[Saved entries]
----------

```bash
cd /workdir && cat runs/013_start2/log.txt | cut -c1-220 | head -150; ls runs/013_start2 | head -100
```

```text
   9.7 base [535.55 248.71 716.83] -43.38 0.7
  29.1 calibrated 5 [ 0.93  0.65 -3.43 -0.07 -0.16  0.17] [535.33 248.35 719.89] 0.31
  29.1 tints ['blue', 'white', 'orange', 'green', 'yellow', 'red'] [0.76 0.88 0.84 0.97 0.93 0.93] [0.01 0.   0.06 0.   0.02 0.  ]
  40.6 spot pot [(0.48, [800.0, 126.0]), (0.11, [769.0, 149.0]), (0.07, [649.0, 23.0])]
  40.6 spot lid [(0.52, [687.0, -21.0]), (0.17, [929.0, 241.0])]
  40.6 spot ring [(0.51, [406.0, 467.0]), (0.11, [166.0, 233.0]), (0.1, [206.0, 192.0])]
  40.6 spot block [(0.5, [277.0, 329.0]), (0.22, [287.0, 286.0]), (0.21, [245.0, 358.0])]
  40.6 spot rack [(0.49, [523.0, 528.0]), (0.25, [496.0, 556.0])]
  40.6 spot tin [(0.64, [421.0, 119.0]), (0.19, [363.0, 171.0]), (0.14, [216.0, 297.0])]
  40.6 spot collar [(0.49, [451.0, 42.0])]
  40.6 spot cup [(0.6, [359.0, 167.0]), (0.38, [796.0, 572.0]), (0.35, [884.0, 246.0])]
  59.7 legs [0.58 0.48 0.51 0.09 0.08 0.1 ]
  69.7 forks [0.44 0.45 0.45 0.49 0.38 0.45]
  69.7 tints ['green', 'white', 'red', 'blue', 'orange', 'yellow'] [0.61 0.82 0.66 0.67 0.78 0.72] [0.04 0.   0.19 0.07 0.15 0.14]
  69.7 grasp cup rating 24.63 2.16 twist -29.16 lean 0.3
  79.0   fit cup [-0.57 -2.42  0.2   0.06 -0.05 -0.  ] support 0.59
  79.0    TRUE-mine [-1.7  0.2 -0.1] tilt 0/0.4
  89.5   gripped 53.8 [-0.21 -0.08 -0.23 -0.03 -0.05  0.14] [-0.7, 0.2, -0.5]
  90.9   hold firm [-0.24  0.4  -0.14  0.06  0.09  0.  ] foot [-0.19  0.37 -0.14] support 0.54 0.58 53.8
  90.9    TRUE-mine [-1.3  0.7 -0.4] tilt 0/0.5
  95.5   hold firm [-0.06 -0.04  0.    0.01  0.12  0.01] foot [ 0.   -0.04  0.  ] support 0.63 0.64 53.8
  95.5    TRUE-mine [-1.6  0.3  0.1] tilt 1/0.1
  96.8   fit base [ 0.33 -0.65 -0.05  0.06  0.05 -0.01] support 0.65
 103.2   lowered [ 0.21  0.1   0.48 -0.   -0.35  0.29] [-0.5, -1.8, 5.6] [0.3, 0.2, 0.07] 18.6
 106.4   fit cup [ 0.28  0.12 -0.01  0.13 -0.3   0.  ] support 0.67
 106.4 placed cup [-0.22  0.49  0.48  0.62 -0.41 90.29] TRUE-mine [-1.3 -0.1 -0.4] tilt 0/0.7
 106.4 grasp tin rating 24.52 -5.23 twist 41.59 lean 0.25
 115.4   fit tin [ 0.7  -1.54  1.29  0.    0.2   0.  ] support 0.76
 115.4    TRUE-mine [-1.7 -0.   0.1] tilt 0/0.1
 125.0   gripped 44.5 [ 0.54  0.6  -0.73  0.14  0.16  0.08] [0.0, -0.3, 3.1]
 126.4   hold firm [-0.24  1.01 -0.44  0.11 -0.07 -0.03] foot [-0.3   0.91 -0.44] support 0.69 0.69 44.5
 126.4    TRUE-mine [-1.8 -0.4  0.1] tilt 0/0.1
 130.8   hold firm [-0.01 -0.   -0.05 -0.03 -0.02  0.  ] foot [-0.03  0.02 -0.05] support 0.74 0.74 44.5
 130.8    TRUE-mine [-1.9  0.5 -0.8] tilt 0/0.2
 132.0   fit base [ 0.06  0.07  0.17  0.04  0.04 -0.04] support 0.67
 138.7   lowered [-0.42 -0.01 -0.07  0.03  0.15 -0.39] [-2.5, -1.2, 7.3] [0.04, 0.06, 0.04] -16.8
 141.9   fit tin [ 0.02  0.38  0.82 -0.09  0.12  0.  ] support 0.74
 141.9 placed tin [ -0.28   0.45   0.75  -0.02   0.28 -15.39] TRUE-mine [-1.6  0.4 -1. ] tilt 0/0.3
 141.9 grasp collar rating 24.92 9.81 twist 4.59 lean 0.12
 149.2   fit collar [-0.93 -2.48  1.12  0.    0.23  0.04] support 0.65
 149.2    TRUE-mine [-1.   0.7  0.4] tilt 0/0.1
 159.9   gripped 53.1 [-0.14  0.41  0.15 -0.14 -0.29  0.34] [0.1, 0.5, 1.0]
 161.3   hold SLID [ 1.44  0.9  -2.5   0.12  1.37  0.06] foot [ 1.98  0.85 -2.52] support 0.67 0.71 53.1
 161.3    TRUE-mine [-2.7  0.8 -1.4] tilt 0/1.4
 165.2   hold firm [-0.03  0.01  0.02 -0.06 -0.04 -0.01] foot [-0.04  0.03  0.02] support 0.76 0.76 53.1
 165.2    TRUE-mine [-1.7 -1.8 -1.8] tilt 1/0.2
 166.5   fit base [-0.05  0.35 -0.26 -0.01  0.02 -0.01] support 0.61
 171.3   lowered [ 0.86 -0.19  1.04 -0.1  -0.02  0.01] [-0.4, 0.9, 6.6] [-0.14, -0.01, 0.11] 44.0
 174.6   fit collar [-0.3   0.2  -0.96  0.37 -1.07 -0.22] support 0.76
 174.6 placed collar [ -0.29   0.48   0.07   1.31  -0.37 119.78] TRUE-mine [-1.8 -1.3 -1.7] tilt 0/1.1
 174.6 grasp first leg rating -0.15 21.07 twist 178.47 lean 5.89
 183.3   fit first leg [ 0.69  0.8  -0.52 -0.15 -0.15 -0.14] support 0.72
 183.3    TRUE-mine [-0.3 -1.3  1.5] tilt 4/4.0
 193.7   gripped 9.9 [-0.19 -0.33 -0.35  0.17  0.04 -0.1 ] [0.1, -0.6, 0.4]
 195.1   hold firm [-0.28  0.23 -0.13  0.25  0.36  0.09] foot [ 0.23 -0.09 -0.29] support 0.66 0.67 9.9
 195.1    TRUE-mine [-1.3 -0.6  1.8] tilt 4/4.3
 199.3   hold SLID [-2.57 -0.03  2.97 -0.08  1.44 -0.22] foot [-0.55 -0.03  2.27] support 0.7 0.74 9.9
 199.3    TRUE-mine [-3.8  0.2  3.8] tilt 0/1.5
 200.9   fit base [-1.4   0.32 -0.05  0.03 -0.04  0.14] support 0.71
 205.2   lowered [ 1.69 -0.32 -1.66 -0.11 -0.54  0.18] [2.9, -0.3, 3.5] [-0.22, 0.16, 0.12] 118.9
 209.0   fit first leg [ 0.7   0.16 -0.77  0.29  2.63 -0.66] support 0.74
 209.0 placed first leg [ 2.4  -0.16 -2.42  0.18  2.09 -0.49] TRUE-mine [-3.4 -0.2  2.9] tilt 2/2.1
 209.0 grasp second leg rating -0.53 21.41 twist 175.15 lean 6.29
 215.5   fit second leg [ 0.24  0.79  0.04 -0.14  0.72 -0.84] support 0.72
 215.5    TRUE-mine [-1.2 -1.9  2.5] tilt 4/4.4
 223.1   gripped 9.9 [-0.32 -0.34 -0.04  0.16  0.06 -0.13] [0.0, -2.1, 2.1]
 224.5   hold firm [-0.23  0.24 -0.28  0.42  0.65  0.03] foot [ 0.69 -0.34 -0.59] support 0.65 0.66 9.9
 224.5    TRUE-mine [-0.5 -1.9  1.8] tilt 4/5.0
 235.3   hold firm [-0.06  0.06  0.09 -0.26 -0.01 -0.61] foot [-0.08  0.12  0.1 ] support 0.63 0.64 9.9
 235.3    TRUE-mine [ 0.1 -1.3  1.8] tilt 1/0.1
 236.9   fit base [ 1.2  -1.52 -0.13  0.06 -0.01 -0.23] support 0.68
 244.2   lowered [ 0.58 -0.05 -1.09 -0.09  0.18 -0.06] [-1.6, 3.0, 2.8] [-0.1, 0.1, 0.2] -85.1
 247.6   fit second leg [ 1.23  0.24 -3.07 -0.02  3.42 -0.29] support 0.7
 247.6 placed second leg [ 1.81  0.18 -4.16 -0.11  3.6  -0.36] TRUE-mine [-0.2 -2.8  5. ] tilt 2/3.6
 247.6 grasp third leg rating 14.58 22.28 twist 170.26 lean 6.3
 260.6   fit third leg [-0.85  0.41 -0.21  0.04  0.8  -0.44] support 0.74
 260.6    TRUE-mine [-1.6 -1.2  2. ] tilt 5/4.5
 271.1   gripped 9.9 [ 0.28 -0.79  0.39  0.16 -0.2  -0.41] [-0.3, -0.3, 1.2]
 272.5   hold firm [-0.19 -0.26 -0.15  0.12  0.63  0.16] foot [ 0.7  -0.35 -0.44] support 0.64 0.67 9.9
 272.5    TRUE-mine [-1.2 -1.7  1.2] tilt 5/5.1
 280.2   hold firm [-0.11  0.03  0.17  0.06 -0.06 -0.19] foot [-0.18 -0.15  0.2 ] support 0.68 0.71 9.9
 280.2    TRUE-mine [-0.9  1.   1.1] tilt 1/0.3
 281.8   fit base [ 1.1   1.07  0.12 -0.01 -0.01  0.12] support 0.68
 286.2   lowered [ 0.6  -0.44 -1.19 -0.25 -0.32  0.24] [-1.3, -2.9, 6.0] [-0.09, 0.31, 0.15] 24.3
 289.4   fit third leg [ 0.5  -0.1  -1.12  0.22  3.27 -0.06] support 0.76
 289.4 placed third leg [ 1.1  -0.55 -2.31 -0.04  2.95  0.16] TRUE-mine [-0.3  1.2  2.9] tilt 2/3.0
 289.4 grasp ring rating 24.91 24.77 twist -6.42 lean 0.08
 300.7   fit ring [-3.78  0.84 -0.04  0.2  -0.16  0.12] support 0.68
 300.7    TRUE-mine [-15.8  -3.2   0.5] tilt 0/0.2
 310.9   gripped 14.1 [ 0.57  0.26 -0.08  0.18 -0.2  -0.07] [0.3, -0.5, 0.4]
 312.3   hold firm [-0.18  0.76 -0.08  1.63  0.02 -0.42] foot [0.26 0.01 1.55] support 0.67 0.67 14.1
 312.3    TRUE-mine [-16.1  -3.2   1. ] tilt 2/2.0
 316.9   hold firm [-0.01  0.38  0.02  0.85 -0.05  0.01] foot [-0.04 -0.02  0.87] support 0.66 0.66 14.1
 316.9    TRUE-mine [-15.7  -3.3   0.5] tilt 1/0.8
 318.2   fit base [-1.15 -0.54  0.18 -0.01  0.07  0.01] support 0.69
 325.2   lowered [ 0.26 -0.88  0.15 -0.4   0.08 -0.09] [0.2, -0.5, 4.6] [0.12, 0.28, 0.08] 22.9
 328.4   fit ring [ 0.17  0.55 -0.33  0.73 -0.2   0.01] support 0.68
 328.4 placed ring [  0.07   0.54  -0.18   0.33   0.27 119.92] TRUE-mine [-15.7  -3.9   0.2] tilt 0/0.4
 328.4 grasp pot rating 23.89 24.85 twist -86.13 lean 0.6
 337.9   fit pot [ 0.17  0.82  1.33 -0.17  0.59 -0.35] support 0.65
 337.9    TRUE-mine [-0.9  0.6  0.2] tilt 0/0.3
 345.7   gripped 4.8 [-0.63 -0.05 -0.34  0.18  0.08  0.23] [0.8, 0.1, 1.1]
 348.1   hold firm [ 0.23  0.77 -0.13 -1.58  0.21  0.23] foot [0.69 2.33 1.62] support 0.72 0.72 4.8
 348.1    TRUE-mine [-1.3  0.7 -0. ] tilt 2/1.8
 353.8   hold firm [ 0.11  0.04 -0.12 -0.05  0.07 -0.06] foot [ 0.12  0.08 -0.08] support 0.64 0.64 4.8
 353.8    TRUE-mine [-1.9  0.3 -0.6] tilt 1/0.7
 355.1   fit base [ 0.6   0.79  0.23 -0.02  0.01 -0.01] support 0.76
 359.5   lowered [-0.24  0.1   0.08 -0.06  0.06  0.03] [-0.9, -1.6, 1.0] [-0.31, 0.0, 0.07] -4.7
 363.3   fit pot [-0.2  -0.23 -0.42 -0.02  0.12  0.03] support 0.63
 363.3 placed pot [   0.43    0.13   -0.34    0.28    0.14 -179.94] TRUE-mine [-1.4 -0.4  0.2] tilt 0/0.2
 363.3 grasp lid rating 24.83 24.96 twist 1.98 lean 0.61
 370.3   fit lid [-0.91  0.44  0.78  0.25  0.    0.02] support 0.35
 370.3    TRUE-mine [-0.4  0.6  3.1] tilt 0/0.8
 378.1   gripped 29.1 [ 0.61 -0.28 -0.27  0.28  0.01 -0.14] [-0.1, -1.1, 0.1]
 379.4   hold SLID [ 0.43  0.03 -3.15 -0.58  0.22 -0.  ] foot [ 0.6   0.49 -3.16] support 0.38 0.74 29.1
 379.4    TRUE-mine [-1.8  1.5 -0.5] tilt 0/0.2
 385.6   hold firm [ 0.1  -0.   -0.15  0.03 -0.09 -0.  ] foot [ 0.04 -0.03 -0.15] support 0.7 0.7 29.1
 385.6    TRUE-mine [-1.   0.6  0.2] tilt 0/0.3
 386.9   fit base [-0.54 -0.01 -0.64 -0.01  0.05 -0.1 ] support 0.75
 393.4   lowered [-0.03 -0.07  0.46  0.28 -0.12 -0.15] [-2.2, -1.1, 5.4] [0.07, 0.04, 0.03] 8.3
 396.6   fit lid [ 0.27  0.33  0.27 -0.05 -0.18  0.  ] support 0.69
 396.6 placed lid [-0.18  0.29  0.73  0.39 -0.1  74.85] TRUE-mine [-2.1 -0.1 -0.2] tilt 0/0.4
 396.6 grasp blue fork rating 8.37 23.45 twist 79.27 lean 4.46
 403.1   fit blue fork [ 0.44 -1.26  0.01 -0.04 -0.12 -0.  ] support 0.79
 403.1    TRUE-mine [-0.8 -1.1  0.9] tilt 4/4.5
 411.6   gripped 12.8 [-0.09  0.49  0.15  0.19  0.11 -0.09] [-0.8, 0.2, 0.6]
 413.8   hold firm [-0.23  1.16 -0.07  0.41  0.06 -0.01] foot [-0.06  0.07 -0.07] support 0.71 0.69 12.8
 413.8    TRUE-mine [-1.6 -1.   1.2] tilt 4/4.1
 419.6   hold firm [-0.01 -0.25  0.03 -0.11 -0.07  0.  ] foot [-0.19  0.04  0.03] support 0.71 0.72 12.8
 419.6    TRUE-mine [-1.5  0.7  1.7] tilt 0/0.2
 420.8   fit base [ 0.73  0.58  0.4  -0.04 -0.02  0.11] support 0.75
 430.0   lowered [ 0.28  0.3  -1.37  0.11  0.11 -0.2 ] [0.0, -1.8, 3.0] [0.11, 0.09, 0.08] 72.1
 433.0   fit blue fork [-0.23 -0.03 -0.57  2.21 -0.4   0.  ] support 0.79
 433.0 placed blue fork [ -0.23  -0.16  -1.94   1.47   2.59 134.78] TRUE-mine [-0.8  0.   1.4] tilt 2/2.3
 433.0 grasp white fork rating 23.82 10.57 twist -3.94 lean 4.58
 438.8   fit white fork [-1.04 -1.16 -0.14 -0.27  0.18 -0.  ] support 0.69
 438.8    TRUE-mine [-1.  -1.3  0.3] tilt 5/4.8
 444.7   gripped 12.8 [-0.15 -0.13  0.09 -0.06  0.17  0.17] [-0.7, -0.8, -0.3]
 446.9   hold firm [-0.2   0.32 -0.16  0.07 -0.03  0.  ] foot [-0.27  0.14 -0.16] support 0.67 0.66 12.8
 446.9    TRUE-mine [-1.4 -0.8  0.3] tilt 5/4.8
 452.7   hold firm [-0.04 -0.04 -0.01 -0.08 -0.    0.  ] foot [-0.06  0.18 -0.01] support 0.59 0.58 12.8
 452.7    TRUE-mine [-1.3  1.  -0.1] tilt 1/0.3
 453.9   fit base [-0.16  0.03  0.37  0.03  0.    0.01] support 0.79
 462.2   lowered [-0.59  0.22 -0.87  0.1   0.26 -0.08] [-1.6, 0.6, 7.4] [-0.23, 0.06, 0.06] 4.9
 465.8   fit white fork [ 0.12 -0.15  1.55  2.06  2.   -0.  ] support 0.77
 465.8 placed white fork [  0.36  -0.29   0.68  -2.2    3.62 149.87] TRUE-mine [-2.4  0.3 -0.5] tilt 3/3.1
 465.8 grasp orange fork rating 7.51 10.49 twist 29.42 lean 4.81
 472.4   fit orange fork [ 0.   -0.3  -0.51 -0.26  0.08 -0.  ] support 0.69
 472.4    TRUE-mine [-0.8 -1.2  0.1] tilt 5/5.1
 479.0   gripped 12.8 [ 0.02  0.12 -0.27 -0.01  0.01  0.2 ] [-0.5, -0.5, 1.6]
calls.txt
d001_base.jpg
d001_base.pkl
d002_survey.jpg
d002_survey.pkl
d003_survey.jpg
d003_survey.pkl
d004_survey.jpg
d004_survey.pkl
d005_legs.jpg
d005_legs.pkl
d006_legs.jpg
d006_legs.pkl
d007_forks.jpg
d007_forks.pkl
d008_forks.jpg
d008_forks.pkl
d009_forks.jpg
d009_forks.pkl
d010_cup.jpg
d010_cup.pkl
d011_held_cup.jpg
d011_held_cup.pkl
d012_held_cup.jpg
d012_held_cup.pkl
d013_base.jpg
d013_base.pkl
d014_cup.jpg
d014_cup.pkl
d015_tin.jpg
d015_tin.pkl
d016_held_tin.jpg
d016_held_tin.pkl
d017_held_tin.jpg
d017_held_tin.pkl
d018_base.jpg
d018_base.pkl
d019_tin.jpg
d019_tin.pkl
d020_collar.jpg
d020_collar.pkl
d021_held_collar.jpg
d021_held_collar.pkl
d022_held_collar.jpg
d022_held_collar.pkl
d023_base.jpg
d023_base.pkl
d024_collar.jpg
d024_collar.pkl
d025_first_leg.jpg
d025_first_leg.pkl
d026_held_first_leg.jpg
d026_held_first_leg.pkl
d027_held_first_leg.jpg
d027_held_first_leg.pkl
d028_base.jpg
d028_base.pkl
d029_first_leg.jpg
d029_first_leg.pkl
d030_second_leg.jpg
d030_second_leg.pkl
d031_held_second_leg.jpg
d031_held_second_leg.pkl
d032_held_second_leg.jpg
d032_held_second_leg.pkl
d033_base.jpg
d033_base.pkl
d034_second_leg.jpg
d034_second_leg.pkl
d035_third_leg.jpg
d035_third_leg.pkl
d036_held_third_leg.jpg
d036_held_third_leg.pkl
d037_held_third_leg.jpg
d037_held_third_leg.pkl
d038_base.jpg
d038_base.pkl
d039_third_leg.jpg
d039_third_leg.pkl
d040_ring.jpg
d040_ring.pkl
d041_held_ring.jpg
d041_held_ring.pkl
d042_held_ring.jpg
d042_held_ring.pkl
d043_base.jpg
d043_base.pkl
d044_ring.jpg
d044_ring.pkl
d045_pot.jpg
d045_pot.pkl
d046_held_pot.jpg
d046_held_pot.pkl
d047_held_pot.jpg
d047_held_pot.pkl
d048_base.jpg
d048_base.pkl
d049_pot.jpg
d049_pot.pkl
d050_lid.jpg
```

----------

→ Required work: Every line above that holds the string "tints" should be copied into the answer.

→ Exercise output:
  29.1 tints ['blue', 'white', 'orange', 'green', 'yellow', 'red'] [0.76 0.88 0.84 0.97 0.93 0.93] [0.01 0.   0.06 0.   0.02 0.  ]
  69.7 tints ['green', 'white', 'red', 'blue', 'orange', 'yellow'] [0.61 0.82 0.66 0.67 0.78 0.72] [0.04 0.   0.19 0.07 0.15 0.14]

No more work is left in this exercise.